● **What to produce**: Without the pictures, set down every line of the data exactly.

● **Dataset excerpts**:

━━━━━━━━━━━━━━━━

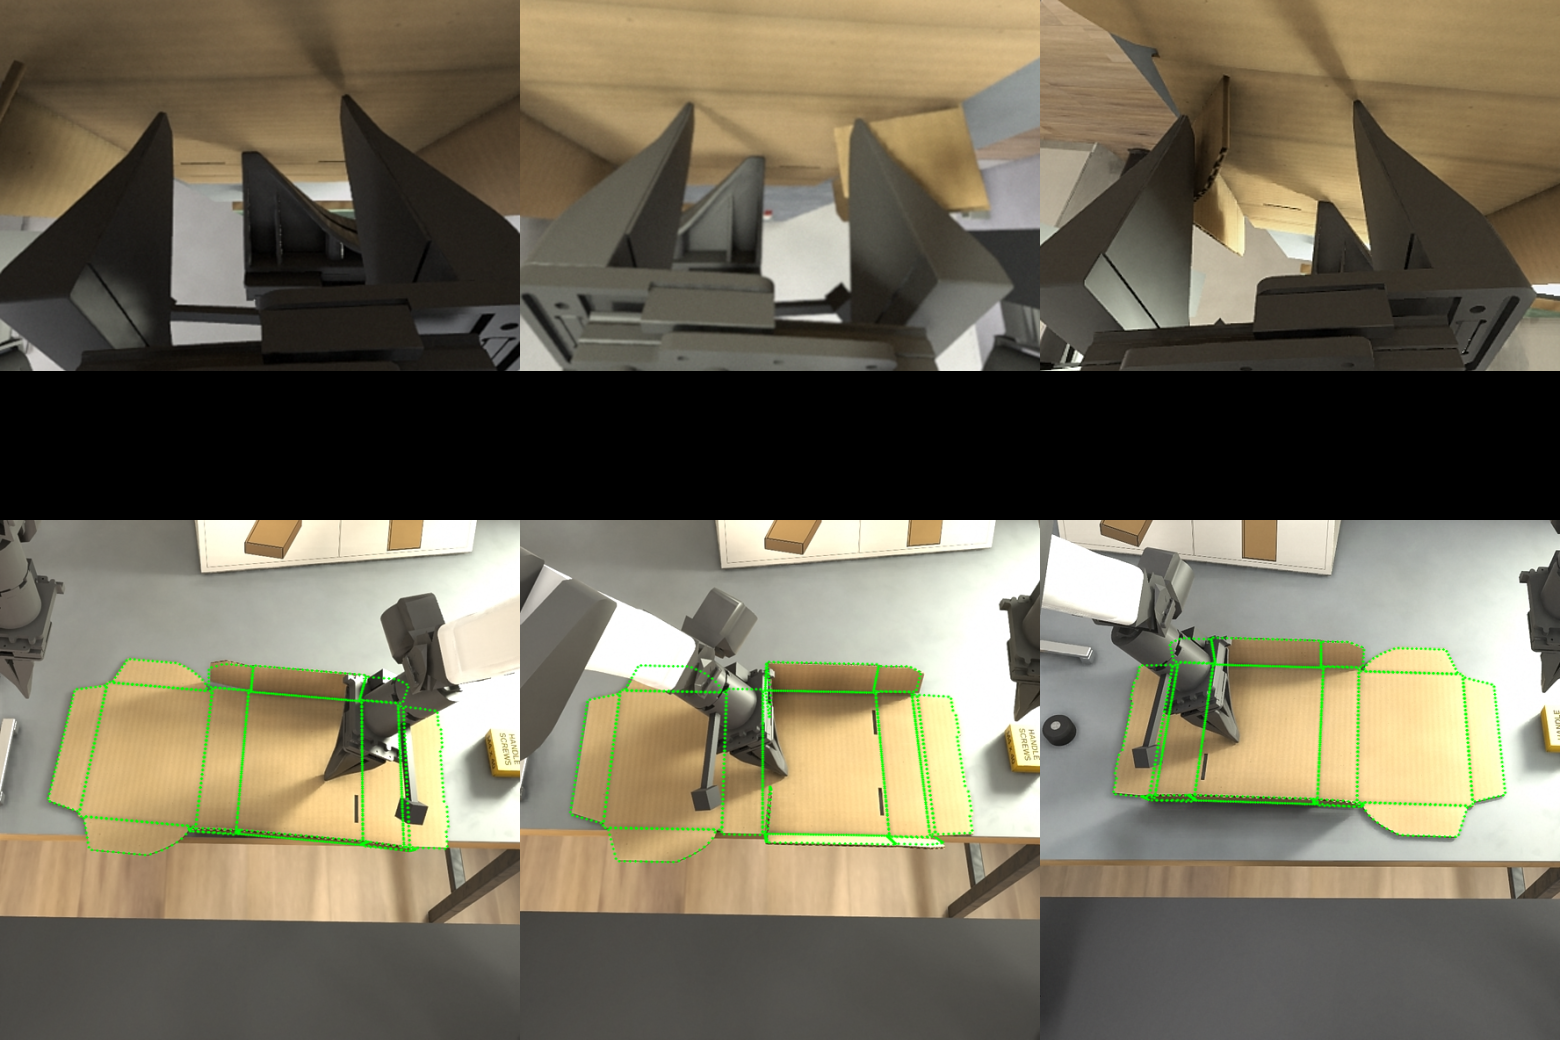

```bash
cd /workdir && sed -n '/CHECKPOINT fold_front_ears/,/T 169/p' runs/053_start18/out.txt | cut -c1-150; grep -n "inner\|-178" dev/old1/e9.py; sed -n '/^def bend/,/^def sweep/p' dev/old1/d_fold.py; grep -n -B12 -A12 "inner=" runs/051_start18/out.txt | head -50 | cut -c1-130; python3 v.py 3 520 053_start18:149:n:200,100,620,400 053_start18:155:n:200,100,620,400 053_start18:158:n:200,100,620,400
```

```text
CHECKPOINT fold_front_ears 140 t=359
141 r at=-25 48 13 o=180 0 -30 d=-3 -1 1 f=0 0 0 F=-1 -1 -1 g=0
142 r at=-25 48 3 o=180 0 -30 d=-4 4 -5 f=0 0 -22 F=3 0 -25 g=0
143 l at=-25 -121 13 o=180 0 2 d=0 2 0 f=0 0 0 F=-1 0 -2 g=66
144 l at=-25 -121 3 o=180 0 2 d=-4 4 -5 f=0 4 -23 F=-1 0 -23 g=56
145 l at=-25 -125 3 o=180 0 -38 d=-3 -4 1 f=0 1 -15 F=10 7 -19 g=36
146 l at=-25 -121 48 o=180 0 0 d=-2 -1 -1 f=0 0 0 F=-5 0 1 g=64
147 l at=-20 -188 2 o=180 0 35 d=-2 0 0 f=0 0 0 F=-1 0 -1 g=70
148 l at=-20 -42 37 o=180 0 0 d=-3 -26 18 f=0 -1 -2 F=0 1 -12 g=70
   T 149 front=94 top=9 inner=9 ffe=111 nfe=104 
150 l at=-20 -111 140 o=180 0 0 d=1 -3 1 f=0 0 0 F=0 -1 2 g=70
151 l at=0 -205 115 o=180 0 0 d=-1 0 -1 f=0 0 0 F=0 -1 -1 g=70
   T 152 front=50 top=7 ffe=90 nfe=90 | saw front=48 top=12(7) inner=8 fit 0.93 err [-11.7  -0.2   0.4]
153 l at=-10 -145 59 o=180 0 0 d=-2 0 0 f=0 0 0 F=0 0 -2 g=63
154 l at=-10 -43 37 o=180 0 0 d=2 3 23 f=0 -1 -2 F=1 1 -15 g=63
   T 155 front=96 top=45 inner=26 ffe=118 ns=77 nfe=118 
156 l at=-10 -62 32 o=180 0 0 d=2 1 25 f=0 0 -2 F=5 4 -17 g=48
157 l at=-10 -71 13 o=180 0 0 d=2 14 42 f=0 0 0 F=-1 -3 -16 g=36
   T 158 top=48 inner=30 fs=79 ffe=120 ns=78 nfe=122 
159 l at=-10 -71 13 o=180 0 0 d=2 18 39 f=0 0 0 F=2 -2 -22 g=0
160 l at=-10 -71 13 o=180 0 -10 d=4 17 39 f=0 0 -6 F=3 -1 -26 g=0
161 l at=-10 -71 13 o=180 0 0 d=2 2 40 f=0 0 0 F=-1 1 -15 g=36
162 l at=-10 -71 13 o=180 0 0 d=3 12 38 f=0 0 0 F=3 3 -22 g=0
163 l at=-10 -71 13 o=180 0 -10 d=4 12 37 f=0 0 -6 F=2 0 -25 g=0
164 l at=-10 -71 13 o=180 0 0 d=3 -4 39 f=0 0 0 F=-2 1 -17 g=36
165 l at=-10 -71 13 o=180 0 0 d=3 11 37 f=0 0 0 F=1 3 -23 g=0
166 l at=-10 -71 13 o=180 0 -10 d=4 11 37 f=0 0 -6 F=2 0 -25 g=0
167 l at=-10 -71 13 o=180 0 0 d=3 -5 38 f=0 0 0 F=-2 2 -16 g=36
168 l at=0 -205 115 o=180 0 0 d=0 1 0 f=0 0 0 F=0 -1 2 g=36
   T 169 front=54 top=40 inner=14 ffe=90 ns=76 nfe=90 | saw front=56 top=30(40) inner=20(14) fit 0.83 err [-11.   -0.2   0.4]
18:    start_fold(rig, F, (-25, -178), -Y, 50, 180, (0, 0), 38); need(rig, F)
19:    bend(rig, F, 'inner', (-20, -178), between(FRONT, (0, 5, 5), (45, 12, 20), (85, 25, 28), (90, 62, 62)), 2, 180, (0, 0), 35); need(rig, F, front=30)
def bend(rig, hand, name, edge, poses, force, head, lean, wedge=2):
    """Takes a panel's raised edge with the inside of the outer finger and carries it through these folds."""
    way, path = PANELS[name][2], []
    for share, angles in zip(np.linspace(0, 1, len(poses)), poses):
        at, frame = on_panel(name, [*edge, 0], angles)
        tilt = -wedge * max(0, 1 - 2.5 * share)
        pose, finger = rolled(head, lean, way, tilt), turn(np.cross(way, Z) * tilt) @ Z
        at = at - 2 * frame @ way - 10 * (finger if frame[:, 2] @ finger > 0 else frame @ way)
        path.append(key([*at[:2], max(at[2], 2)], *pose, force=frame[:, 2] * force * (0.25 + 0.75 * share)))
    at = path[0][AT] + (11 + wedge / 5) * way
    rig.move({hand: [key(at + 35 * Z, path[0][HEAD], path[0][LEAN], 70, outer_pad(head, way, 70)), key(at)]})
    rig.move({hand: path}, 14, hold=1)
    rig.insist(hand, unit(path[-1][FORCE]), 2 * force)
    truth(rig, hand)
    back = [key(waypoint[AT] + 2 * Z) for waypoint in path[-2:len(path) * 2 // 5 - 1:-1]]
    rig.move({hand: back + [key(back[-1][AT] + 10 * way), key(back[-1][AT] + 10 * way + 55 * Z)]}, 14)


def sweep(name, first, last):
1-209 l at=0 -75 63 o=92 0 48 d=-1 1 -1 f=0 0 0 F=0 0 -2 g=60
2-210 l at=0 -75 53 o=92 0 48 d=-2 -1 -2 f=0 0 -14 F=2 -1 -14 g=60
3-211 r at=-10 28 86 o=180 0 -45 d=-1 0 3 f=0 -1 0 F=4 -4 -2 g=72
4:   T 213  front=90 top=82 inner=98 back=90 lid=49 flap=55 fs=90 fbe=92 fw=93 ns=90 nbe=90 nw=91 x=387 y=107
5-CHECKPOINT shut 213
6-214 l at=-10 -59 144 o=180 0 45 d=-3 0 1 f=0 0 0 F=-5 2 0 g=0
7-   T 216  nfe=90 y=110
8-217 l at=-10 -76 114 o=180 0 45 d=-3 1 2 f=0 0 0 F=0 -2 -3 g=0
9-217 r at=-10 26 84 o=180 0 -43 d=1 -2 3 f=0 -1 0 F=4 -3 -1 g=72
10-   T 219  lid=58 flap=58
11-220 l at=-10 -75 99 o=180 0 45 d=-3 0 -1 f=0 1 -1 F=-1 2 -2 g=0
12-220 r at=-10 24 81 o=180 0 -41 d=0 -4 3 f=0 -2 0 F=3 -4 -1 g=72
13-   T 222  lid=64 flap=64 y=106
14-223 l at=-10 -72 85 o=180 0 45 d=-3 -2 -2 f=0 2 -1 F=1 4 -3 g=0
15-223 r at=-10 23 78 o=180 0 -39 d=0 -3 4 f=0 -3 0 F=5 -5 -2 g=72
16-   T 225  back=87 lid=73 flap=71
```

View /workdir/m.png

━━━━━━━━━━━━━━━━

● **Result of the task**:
```bash
cd /workdir && sed -n '/CHECKPOINT fold_front_ears/,/T 169/p' runs/053_start18/out.txt | cut -c1-150; grep -n "inner\|-178" dev/old1/e9.py; sed -n '/^def bend/,/^def sweep/p' dev/old1/d_fold.py; grep -n -B12 -A12 "inner=" runs/051_start18/out.txt | head -50 | cut -c1-130; python3 v.py 3 520 053_start18:149:n:200,100,620,400 053_start18:155:n:200,100,620,400 053_start18:158:n:200,100,620,400
```

```text
CHECKPOINT fold_front_ears 140 t=359
141 r at=-25 48 13 o=180 0 -30 d=-3 -1 1 f=0 0 0 F=-1 -1 -1 g=0
142 r at=-25 48 3 o=180 0 -30 d=-4 4 -5 f=0 0 -22 F=3 0 -25 g=0
143 l at=-25 -121 13 o=180 0 2 d=0 2 0 f=0 0 0 F=-1 0 -2 g=66
144 l at=-25 -121 3 o=180 0 2 d=-4 4 -5 f=0 4 -23 F=-1 0 -23 g=56
145 l at=-25 -125 3 o=180 0 -38 d=-3 -4 1 f=0 1 -15 F=10 7 -19 g=36
146 l at=-25 -121 48 o=180 0 0 d=-2 -1 -1 f=0 0 0 F=-5 0 1 g=64
147 l at=-20 -188 2 o=180 0 35 d=-2 0 0 f=0 0 0 F=-1 0 -1 g=70
148 l at=-20 -42 37 o=180 0 0 d=-3 -26 18 f=0 -1 -2 F=0 1 -12 g=70
   T 149 front=94 top=9 inner=9 ffe=111 nfe=104 
150 l at=-20 -111 140 o=180 0 0 d=1 -3 1 f=0 0 0 F=0 -1 2 g=70
151 l at=0 -205 115 o=180 0 0 d=-1 0 -1 f=0 0 0 F=0 -1 -1 g=70
   T 152 front=50 top=7 ffe=90 nfe=90 | saw front=48 top=12(7) inner=8 fit 0.93 err [-11.7  -0.2   0.4]
153 l at=-10 -145 59 o=180 0 0 d=-2 0 0 f=0 0 0 F=0 0 -2 g=63
154 l at=-10 -43 37 o=180 0 0 d=2 3 23 f=0 -1 -2 F=1 1 -15 g=63
   T 155 front=96 top=45 inner=26 ffe=118 ns=77 nfe=118 
156 l at=-10 -62 32 o=180 0 0 d=2 1 25 f=0 0 -2 F=5 4 -17 g=48
157 l at=-10 -71 13 o=180 0 0 d=2 14 42 f=0 0 0 F=-1 -3 -16 g=36
   T 158 top=48 inner=30 fs=79 ffe=120 ns=78 nfe=122 
159 l at=-10 -71 13 o=180 0 0 d=2 18 39 f=0 0 0 F=2 -2 -22 g=0
160 l at=-10 -71 13 o=180 0 -10 d=4 17 39 f=0 0 -6 F=3 -1 -26 g=0
161 l at=-10 -71 13 o=180 0 0 d=2 2 40 f=0 0 0 F=-1 1 -15 g=36
162 l at=-10 -71 13 o=180 0 0 d=3 12 38 f=0 0 0 F=3 3 -22 g=0
163 l at=-10 -71 13 o=180 0 -10 d=4 12 37 f=0 0 -6 F=2 0 -25 g=0
164 l at=-10 -71 13 o=180 0 0 d=3 -4 39 f=0 0 0 F=-2 1 -17 g=36
165 l at=-10 -71 13 o=180 0 0 d=3 11 37 f=0 0 0 F=1 3 -23 g=0
166 l at=-10 -71 13 o=180 0 -10 d=4 11 37 f=0 0 -6 F=2 0 -25 g=0
167 l at=-10 -71 13 o=180 0 0 d=3 -5 38 f=0 0 0 F=-2 2 -16 g=36
168 l at=0 -205 115 o=180 0 0 d=0 1 0 f=0 0 0 F=0 -1 2 g=36
   T 169 front=54 top=40 inner=14 ffe=90 ns=76 nfe=90 | saw front=56 top=30(40) inner=20(14) fit 0.83 err [-11.   -0.2   0.4]
18:    start_fold(rig, F, (-25, -178), -Y, 50, 180, (0, 0), 38); need(rig, F)
19:    bend(rig, F, 'inner', (-20, -178), between(FRONT, (0, 5, 5), (45, 12, 20), (85, 25, 28), (90, 62, 62)), 2, 180, (0, 0), 35); need(rig, F, front=30)
def bend(rig, hand, name, edge, poses, force, head, lean, wedge=2):
    """Takes a panel's raised edge with the inside of the outer finger and carries it through these folds."""
    way, path = PANELS[name][2], []
    for share, angles in zip(np.linspace(0, 1, len(poses)), poses):
        at, frame = on_panel(name, [*edge, 0], angles)
        tilt = -wedge * max(0, 1 - 2.5 * share)
        pose, finger = rolled(head, lean, way, tilt), turn(np.cross(way, Z) * tilt) @ Z
        at = at - 2 * frame @ way - 10 * (finger if frame[:, 2] @ finger > 0 else frame @ way)
        path.append(key([*at[:2], max(at[2], 2)], *pose, force=frame[:, 2] * force * (0.25 + 0.75 * share)))
    at = path[0][AT] + (11 + wedge / 5) * way
    rig.move({hand: [key(at + 35 * Z, path[0][HEAD], path[0][LEAN], 70, outer_pad(head, way, 70)), key(at)]})
    rig.move({hand: path}, 14, hold=1)
    rig.insist(hand, unit(path[-1][FORCE]), 2 * force)
    truth(rig, hand)
    back = [key(waypoint[AT] + 2 * Z) for waypoint in path[-2:len(path) * 2 // 5 - 1:-1]]
    rig.move({hand: back + [key(back[-1][AT] + 10 * way), key(back[-1][AT] + 10 * way + 55 * Z)]}, 14)


def sweep(name, first, last):
1-209 l at=0 -75 63 o=92 0 48 d=-1 1 -1 f=0 0 0 F=0 0 -2 g=60
2-210 l at=0 -75 53 o=92 0 48 d=-2 -1 -2 f=0 0 -14 F=2 -1 -14 g=60
3-211 r at=-10 28 86 o=180 0 -45 d=-1 0 3 f=0 -1 0 F=4 -4 -2 g=72
4:   T 213  front=90 top=82 inner=98 back=90 lid=49 flap=55 fs=90 fbe=92 fw=93 ns=90 nbe=90 nw=91 x=387 y=107
5-CHECKPOINT shut 213
6-214 l at=-10 -59 144 o=180 0 45 d=-3 0 1 f=0 0 0 F=-5 2 0 g=0
7-   T 216  nfe=90 y=110
8-217 l at=-10 -76 114 o=180 0 45 d=-3 1 2 f=0 0 0 F=0 -2 -3 g=0
9-217 r at=-10 26 84 o=180 0 -43 d=1 -2 3 f=0 -1 0 F=4 -3 -1 g=72
10-   T 219  lid=58 flap=58
11-220 l at=-10 -75 99 o=180 0 45 d=-3 0 -1 f=0 1 -1 F=-1 2 -2 g=0
12-220 r at=-10 24 81 o=180 0 -41 d=0 -4 3 f=0 -2 0 F=3 -4 -1 g=72
13-   T 222  lid=64 flap=64 y=106
14-223 l at=-10 -72 85 o=180 0 45 d=-3 -2 -2 f=0 2 -1 F=1 4 -3 g=0
15-223 r at=-10 23 78 o=180 0 -39 d=0 -3 4 f=0 -3 0 F=5 -5 -2 g=72
16-   T 225  back=87 lid=73 flap=71
```

View /workdir/m.png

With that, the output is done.